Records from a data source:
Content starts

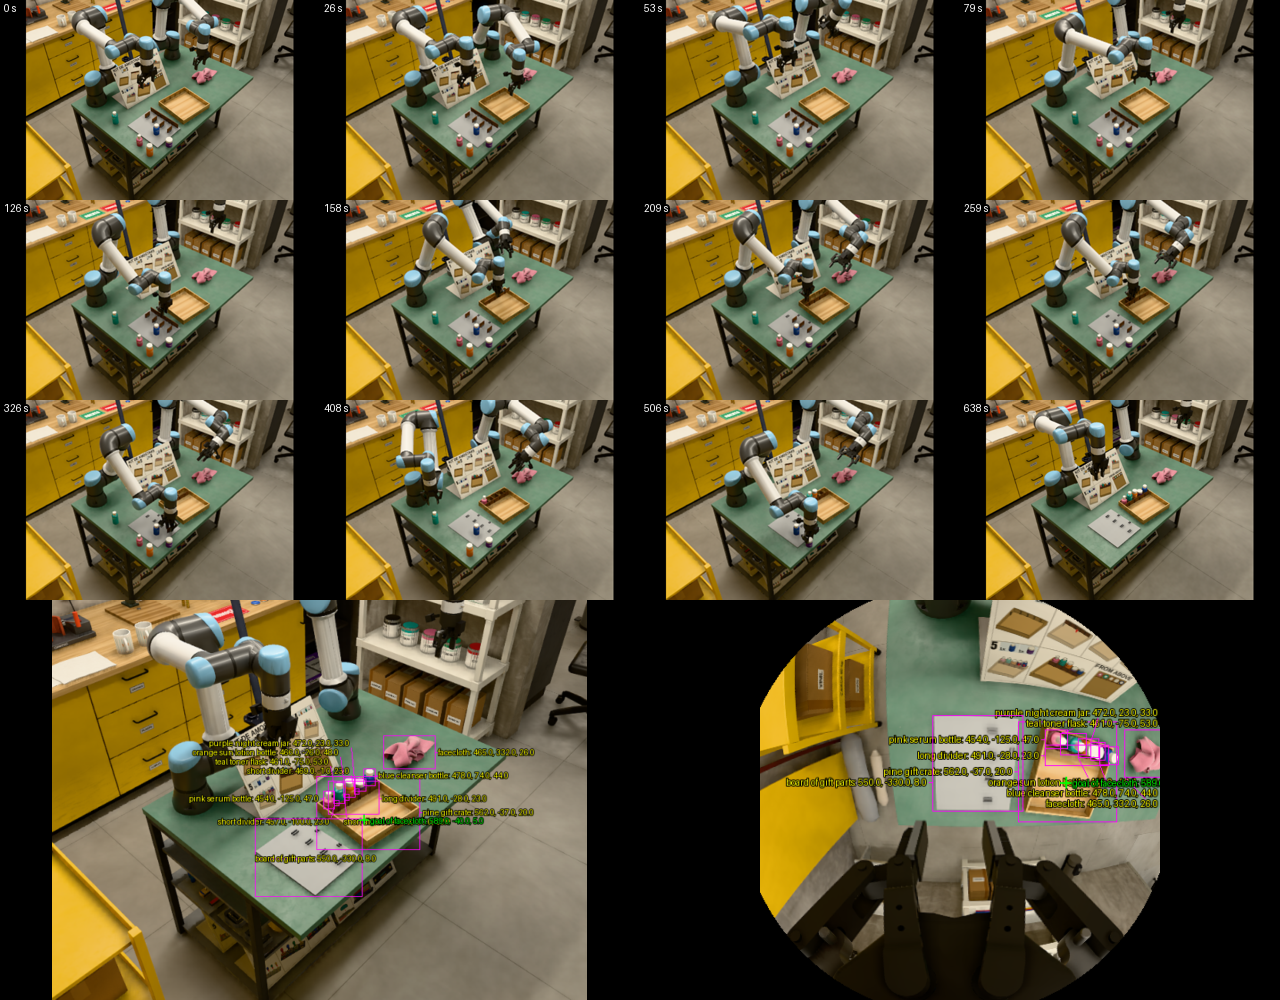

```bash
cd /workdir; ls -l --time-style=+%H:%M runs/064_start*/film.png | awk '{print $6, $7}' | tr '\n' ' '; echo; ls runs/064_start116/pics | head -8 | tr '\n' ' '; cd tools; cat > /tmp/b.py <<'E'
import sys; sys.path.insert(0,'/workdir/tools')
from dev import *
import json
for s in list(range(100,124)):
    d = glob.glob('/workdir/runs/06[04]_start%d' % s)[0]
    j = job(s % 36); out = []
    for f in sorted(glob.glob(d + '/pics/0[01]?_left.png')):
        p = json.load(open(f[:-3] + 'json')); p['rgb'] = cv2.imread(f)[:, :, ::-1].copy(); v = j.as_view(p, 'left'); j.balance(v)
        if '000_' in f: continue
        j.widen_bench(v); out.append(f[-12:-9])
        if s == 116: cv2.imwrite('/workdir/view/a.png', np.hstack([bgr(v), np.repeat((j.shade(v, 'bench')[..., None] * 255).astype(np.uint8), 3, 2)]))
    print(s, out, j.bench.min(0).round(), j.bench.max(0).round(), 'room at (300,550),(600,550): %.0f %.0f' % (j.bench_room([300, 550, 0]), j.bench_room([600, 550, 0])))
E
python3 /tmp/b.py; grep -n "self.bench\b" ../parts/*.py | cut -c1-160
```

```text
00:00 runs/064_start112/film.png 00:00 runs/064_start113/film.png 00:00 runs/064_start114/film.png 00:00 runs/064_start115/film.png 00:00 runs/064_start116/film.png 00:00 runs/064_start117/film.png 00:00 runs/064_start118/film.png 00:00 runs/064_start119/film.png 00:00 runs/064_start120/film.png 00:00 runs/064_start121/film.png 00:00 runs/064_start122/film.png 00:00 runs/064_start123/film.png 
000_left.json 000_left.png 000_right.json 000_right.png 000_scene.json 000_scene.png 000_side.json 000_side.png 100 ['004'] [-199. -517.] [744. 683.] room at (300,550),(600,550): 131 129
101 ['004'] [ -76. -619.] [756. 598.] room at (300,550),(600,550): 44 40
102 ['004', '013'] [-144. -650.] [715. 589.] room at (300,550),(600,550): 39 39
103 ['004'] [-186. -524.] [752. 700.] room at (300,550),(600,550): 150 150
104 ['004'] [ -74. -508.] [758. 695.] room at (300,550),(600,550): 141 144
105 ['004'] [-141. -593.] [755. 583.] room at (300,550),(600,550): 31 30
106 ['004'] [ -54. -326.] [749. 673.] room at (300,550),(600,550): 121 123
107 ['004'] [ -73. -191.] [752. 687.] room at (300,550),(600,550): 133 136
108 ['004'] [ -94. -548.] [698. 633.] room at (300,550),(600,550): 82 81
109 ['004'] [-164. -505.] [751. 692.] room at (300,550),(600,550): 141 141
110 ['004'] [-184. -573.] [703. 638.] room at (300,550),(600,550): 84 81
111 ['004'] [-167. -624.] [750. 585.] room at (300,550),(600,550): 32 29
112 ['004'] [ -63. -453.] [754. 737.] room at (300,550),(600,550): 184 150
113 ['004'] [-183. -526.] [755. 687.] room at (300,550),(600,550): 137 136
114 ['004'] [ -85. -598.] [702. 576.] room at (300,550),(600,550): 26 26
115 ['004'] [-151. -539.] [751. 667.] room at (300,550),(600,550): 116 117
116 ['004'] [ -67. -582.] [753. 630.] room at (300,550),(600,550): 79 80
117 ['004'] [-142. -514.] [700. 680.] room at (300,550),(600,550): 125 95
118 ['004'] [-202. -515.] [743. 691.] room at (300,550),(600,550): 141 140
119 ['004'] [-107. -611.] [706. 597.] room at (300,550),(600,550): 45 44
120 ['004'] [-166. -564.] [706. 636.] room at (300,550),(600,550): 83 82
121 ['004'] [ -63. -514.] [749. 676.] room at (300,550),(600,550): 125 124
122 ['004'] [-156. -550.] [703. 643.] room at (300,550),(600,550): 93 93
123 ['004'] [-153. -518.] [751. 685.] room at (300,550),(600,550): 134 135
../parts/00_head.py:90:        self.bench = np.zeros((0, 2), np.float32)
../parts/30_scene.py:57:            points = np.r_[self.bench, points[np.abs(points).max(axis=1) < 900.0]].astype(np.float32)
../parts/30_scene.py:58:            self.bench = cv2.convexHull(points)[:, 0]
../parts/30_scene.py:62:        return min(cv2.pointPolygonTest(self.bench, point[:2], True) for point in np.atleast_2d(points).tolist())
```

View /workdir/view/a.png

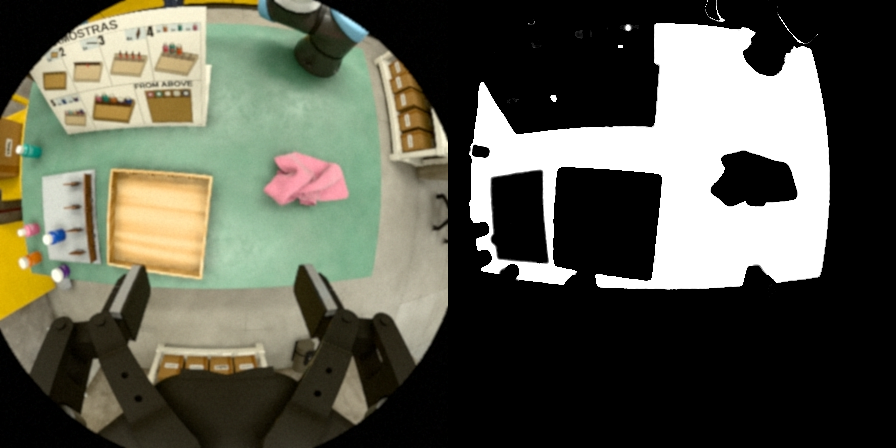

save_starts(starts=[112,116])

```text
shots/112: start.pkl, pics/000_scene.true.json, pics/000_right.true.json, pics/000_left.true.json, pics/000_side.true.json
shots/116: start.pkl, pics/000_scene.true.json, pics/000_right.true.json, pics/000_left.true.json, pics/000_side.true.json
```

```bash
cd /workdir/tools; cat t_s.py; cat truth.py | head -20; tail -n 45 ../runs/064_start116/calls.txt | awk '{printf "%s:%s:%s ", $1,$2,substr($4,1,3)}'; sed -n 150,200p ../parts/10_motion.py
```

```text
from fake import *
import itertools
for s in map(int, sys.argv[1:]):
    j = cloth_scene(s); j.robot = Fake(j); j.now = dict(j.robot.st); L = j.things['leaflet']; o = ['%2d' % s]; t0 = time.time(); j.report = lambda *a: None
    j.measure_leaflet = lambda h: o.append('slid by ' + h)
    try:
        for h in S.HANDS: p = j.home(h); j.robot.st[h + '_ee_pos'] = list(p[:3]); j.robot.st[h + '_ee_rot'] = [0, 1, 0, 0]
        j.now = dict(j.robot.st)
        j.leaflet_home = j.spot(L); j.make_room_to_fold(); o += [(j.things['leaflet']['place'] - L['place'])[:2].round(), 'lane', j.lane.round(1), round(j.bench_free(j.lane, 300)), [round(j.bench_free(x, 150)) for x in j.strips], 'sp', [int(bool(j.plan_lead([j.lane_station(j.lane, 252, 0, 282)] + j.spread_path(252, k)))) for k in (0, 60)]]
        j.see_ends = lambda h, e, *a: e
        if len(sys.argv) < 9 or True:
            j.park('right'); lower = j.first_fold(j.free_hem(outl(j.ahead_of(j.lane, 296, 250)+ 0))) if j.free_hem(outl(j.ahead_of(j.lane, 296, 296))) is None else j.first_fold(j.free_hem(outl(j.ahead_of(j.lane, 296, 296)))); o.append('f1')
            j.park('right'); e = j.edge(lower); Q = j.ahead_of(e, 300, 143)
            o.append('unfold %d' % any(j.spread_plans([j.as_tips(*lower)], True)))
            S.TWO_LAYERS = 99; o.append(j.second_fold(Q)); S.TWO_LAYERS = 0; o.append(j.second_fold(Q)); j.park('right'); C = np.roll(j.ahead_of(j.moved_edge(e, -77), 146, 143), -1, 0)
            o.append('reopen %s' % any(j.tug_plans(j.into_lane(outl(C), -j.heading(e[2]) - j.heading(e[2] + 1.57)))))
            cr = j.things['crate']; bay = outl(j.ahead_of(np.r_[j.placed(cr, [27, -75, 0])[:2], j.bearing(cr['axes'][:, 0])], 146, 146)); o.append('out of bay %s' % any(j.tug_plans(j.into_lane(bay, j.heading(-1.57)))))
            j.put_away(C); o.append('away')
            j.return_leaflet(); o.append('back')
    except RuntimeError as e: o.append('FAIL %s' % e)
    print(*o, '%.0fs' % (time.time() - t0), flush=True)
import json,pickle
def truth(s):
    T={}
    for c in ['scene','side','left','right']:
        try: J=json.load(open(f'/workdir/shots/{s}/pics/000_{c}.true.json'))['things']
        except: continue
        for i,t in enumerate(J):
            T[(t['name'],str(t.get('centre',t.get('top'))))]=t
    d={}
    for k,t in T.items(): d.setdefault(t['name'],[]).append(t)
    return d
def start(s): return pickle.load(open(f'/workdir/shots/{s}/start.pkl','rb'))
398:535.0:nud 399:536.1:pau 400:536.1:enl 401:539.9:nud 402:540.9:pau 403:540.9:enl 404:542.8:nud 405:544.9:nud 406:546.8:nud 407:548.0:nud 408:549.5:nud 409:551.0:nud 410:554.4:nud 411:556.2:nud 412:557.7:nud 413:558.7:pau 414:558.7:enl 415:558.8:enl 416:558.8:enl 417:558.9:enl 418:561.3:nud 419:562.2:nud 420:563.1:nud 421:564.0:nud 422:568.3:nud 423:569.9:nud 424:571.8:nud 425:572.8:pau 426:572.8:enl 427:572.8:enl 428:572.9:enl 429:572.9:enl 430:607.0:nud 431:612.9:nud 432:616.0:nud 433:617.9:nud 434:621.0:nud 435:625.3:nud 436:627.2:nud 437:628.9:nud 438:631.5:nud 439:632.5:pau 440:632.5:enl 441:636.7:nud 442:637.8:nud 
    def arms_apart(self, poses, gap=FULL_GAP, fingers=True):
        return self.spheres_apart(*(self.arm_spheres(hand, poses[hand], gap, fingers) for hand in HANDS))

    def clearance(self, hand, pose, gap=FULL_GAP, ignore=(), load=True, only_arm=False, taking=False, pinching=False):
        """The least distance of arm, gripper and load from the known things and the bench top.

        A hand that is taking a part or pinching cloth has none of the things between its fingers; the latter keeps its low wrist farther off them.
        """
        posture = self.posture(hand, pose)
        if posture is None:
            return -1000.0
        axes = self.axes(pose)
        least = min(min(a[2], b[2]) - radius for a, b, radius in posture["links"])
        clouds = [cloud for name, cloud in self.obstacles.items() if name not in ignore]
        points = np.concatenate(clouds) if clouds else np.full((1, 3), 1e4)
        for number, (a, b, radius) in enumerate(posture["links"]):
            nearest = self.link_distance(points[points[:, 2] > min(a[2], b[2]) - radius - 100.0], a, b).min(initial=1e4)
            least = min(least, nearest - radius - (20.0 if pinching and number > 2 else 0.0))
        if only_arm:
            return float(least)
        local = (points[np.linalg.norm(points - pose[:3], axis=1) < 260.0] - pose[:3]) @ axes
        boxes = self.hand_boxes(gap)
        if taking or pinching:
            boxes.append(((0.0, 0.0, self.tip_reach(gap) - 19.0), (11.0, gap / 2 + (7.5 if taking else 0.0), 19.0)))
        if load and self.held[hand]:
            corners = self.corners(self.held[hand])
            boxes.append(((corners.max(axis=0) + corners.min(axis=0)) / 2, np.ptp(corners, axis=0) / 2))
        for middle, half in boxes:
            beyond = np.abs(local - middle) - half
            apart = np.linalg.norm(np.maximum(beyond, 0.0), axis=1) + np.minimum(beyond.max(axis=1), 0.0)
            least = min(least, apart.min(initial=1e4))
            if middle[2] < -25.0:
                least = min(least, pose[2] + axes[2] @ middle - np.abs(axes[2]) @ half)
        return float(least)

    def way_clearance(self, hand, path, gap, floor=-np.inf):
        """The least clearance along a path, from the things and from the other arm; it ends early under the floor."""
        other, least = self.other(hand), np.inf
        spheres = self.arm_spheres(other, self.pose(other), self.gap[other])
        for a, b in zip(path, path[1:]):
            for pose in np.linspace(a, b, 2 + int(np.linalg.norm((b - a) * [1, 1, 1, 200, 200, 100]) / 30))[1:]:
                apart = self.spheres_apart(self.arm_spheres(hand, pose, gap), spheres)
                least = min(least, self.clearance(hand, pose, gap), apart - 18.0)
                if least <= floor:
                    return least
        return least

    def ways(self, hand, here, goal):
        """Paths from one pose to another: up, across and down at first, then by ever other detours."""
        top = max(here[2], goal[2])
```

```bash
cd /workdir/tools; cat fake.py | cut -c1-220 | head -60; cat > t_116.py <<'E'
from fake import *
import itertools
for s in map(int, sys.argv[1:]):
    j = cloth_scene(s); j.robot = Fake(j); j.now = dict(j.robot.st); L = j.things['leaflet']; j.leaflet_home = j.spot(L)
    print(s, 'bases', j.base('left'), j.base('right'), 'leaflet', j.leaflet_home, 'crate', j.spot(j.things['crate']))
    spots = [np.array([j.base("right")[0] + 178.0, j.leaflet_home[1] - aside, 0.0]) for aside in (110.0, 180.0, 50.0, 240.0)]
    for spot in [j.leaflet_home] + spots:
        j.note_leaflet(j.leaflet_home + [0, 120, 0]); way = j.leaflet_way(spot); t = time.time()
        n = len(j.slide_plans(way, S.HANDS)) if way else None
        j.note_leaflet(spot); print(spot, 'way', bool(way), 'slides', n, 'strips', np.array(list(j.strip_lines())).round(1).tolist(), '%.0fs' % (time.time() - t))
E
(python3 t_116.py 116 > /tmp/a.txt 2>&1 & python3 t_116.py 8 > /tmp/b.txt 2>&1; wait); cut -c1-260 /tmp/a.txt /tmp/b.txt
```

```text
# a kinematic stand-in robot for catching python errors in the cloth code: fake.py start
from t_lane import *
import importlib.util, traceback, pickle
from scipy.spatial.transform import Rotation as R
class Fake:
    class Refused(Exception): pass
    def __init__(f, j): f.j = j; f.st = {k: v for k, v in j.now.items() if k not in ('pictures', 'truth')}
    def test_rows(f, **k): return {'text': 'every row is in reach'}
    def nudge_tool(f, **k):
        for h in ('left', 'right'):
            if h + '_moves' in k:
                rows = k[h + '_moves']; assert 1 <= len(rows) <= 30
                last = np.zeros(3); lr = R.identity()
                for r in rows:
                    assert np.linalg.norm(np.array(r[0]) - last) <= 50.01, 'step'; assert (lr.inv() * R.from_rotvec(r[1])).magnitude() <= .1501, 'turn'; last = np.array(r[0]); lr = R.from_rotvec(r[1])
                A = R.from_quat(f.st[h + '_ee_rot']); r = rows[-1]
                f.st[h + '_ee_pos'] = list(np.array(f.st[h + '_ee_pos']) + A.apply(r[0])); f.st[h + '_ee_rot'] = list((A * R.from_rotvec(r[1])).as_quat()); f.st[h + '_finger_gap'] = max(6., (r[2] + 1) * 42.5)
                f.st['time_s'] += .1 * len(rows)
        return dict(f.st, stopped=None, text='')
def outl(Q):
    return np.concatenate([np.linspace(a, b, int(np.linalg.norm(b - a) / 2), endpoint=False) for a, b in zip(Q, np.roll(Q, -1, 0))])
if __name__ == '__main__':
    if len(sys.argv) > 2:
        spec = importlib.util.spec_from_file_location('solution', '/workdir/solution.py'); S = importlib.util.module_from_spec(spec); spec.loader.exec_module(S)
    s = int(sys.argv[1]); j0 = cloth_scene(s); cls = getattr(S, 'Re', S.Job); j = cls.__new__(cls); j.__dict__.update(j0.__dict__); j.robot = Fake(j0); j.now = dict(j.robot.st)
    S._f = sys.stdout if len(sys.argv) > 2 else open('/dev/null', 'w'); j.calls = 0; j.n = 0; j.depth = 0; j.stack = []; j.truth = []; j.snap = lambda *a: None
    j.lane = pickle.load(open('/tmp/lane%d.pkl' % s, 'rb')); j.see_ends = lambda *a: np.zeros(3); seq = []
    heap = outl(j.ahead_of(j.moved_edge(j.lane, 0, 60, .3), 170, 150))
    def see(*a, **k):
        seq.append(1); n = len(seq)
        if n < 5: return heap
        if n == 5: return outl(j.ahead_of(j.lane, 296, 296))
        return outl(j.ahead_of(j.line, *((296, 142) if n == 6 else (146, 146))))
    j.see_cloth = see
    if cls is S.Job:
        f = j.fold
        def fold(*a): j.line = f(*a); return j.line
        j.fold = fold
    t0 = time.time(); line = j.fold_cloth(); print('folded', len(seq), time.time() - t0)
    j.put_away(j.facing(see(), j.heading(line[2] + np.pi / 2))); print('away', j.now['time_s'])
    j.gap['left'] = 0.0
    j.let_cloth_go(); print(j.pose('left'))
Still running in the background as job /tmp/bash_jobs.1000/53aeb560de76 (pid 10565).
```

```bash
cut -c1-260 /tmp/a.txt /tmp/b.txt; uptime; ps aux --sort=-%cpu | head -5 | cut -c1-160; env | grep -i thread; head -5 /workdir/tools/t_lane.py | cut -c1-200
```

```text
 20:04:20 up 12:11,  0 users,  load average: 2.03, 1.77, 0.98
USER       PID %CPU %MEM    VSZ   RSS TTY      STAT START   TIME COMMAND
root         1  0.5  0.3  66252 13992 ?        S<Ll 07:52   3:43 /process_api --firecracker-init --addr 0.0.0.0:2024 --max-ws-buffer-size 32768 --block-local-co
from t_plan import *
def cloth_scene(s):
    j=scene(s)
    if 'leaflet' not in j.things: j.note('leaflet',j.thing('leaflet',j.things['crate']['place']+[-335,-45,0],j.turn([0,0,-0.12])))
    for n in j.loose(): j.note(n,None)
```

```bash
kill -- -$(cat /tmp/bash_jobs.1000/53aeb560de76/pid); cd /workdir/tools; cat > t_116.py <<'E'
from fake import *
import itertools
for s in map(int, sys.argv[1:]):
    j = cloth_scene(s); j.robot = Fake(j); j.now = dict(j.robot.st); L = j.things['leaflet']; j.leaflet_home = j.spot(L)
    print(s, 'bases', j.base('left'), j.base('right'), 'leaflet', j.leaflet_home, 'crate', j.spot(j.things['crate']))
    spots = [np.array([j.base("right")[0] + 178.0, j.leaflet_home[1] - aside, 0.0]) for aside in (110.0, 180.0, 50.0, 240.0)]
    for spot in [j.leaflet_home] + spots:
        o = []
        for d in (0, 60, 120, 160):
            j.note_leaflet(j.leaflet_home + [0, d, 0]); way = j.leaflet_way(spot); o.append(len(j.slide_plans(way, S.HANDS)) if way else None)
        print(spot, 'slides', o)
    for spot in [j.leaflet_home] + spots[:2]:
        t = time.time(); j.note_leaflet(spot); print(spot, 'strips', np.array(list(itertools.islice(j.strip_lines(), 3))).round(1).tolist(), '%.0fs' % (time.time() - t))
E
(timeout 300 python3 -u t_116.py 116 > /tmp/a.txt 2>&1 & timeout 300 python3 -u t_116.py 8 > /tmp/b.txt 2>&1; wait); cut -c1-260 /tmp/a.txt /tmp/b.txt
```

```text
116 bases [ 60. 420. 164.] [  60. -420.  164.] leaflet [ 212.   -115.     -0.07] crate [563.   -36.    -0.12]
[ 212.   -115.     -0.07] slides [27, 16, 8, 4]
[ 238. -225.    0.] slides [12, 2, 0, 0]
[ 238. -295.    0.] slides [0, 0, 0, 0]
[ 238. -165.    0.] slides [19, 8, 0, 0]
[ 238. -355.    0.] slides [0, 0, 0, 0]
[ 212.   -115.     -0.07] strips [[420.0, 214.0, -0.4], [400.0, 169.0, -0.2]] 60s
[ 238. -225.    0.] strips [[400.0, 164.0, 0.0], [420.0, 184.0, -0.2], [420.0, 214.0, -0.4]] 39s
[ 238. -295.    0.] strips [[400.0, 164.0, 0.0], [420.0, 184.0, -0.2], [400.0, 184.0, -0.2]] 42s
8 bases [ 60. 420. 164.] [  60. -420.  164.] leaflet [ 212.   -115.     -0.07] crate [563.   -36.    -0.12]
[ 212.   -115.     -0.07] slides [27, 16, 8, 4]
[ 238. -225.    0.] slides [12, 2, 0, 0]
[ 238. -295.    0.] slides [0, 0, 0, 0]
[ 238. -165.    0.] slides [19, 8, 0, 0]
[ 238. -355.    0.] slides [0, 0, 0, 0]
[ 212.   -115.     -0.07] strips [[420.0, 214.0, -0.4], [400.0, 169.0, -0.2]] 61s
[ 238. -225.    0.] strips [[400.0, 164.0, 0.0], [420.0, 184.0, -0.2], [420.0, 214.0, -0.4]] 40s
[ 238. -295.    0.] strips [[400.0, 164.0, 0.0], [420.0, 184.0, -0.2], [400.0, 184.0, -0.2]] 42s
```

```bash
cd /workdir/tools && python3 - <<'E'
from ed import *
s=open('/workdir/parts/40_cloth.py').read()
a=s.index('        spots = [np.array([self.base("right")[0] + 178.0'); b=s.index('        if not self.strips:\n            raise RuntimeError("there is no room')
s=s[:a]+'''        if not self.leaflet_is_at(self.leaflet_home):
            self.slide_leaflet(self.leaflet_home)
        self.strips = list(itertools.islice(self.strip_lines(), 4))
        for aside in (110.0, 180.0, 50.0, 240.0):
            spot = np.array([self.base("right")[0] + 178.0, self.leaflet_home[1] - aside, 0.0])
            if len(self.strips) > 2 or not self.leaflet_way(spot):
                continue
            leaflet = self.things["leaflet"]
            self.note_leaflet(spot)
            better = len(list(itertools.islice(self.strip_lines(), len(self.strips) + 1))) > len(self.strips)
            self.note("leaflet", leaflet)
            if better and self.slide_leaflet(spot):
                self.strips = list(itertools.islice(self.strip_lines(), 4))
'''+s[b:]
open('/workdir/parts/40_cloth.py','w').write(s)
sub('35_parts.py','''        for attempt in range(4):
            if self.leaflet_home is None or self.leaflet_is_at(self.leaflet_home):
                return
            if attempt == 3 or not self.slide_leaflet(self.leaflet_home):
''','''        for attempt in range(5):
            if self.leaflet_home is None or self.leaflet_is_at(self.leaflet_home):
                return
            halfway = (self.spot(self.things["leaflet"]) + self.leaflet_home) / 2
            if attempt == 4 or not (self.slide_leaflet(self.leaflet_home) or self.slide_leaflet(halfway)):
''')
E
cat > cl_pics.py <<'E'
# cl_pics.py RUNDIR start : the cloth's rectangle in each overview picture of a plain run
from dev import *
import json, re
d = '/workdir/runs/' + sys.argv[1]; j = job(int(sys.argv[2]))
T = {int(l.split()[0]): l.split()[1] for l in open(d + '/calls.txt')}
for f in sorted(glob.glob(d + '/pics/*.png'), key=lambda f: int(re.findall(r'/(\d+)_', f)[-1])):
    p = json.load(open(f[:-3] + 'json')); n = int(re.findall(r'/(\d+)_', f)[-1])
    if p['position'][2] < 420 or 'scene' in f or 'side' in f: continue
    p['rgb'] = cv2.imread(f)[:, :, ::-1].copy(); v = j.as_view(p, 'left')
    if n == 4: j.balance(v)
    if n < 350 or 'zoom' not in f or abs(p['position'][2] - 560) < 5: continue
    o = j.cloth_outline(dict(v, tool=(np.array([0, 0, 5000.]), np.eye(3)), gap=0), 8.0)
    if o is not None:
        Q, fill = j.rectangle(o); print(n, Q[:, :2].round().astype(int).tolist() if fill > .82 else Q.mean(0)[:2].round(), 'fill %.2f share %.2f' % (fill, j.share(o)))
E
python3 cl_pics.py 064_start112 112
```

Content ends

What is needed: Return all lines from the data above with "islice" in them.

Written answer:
        t = time.time(); j.note_leaflet(spot); print(spot, 'strips', np.array(list(itertools.islice(j.strip_lines(), 3))).round(1).tolist(), '%.0fs' % (time.time() - t))
        self.strips = list(itertools.islice(self.strip_lines(), 4))
            better = len(list(itertools.islice(self.strip_lines(), len(self.strips) + 1))) > len(self.strips)
                self.strips = list(itertools.islice(self.strip_lines(), 4))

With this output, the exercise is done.